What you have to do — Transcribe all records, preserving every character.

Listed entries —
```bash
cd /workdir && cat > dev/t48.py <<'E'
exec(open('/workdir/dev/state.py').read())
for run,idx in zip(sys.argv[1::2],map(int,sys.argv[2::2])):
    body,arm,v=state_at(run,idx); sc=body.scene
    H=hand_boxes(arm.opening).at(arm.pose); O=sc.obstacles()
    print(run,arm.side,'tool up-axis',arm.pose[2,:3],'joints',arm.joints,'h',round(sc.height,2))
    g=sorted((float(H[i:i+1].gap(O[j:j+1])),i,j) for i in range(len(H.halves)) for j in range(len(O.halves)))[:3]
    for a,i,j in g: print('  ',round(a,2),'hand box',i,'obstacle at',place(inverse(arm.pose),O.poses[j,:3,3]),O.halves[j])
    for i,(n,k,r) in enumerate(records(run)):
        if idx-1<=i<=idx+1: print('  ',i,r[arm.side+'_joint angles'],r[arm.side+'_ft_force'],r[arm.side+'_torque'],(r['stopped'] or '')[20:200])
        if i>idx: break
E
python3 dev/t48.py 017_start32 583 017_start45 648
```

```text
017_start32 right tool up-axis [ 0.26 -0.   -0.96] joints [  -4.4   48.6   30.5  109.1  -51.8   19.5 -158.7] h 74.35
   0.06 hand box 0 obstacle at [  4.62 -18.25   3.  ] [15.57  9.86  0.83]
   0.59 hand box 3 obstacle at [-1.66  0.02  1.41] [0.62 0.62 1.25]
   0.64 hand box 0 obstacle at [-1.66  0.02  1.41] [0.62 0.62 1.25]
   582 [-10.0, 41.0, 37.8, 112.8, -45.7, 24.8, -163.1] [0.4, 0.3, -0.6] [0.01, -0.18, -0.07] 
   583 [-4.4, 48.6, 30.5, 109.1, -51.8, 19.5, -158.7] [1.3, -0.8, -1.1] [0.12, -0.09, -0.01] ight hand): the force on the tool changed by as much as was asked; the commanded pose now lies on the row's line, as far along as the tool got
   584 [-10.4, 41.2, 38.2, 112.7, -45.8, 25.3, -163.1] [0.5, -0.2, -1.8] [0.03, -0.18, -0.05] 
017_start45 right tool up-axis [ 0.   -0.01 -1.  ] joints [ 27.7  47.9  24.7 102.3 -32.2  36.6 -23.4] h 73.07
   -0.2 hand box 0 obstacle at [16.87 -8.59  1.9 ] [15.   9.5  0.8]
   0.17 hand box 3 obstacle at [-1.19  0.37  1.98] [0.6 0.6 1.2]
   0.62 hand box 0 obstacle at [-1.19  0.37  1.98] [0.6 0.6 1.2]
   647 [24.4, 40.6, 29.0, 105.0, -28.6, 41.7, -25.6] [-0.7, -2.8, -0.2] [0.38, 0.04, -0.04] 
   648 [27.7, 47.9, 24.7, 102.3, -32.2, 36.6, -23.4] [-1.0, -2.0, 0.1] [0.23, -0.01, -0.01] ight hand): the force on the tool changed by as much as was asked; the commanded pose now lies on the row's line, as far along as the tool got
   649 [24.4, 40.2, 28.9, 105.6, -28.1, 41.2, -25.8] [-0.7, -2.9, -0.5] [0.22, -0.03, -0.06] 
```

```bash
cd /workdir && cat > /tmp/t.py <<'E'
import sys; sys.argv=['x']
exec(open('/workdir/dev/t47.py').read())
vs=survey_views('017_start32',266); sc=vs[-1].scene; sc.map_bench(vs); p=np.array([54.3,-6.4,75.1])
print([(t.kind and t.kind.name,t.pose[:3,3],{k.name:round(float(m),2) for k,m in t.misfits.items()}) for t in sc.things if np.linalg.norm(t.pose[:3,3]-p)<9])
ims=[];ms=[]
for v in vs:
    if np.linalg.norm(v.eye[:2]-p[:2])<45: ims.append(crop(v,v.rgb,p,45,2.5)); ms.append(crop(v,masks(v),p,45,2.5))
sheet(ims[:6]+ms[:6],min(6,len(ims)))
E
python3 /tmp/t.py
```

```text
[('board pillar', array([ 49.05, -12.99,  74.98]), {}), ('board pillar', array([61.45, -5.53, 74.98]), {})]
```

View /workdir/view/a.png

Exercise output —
```bash
cd /workdir && cat > dev/t48.py <<'E'
exec(open('/workdir/dev/state.py').read())
for run,idx in zip(sys.argv[1::2],map(int,sys.argv[2::2])):
    body,arm,v=state_at(run,idx); sc=body.scene
    H=hand_boxes(arm.opening).at(arm.pose); O=sc.obstacles()
    print(run,arm.side,'tool up-axis',arm.pose[2,:3],'joints',arm.joints,'h',round(sc.height,2))
    g=sorted((float(H[i:i+1].gap(O[j:j+1])),i,j) for i in range(len(H.halves)) for j in range(len(O.halves)))[:3]
    for a,i,j in g: print('  ',round(a,2),'hand box',i,'obstacle at',place(inverse(arm.pose),O.poses[j,:3,3]),O.halves[j])
    for i,(n,k,r) in enumerate(records(run)):
        if idx-1<=i<=idx+1: print('  ',i,r[arm.side+'_joint angles'],r[arm.side+'_ft_force'],r[arm.side+'_torque'],(r['stopped'] or '')[20:200])
        if i>idx: break
E
python3 dev/t48.py 017_start32 583 017_start45 648
```

```text
017_start32 right tool up-axis [ 0.26 -0.   -0.96] joints [  -4.4   48.6   30.5  109.1  -51.8   19.5 -158.7] h 74.35
   0.06 hand box 0 obstacle at [  4.62 -18.25   3.  ] [15.57  9.86  0.83]
   0.59 hand box 3 obstacle at [-1.66  0.02  1.41] [0.62 0.62 1.25]
   0.64 hand box 0 obstacle at [-1.66  0.02  1.41] [0.62 0.62 1.25]
   582 [-10.0, 41.0, 37.8, 112.8, -45.7, 24.8, -163.1] [0.4, 0.3, -0.6] [0.01, -0.18, -0.07] 
   583 [-4.4, 48.6, 30.5, 109.1, -51.8, 19.5, -158.7] [1.3, -0.8, -1.1] [0.12, -0.09, -0.01] ight hand): the force on the tool changed by as much as was asked; the commanded pose now lies on the row's line, as far along as the tool got
   584 [-10.4, 41.2, 38.2, 112.7, -45.8, 25.3, -163.1] [0.5, -0.2, -1.8] [0.03, -0.18, -0.05] 
017_start45 right tool up-axis [ 0.   -0.01 -1.  ] joints [ 27.7  47.9  24.7 102.3 -32.2  36.6 -23.4] h 73.07
   -0.2 hand box 0 obstacle at [16.87 -8.59  1.9 ] [15.   9.5  0.8]
   0.17 hand box 3 obstacle at [-1.19  0.37  1.98] [0.6 0.6 1.2]
   0.62 hand box 0 obstacle at [-1.19  0.37  1.98] [0.6 0.6 1.2]
   647 [24.4, 40.6, 29.0, 105.0, -28.6, 41.7, -25.6] [-0.7, -2.8, -0.2] [0.38, 0.04, -0.04] 
   648 [27.7, 47.9, 24.7, 102.3, -32.2, 36.6, -23.4] [-1.0, -2.0, 0.1] [0.23, -0.01, -0.01] ight hand): the force on the tool changed by as much as was asked; the commanded pose now lies on the row's line, as far along as the tool got
   649 [24.4, 40.2, 28.9, 105.6, -28.1, 41.2, -25.8] [-0.7, -2.9, -0.5] [0.22, -0.03, -0.06] 
```

```bash
cd /workdir && cat > /tmp/t.py <<'E'
import sys; sys.argv=['x']
exec(open('/workdir/dev/t47.py').read())
vs=survey_views('017_start32',266); sc=vs[-1].scene; sc.map_bench(vs); p=np.array([54.3,-6.4,75.1])
print([(t.kind and t.kind.name,t.pose[:3,3],{k.name:round(float(m),2) for k,m in t.misfits.items()}) for t in sc.things if np.linalg.norm(t.pose[:3,3]-p)<9])
ims=[];ms=[]
for v in vs:
    if np.linalg.norm(v.eye[:2]-p[:2])<45: ims.append(crop(v,v.rgb,p,45,2.5)); ms.append(crop(v,masks(v),p,45,2.5))
sheet(ims[:6]+ms[:6],min(6,len(ims)))
E
python3 /tmp/t.py
```

```text
[('board pillar', array([ 49.05, -12.99,  74.98]), {}), ('board pillar', array([61.45, -5.53, 74.98]), {})]
```

View /workdir/view/a.png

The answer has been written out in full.